The Constitution State’s “victim advocate” and gun control advocates want to to ditch its citizens’ Constitutional protections because of 56 women? Out of 200,000 “violent incidents” and 90,000 restraining orders? As TTAG commentator mark_anthony_78 points out below the number of women killed in firearms-related domestic violence homicides in the last decade represents 0.028% of the total “violent” incidents.
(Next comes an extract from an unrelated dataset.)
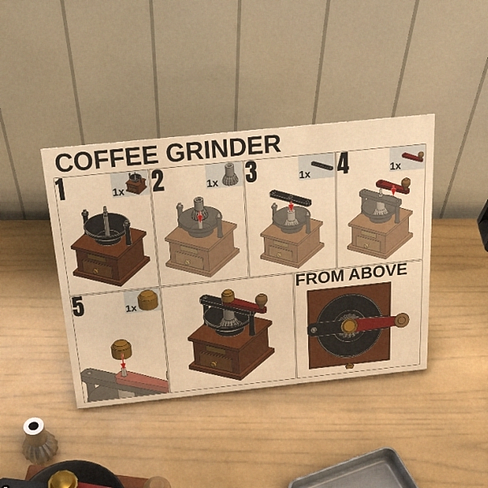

Two questions: what about the weapons (or lack thereof) used in the majority – 60 percent – of these domestic violence homicides? And is there something else at work here, other than protecting female (not male?) domestic abuse accusers from firearms-related homicides? I’m thinking yes. Yes there is.

It gets worse . . .

[State Undersecretary for Criminal Justice Policy and Planning Michael] Lawlor also said state and local police have been training in recent months to better assess domestic disputes to see if anyone is in danger, including checking access to guns and determining if legal actions were filed recently.

Memo to gun-owning men (and women) in Connecticut: it’s a trap! On every level you can possibly imagine. Meanwhile, pity your ballistic brethren in California waiting/hoping for the courts to strike down the deeply unconstitutional Gun Violence Restraining Order and its PC clones.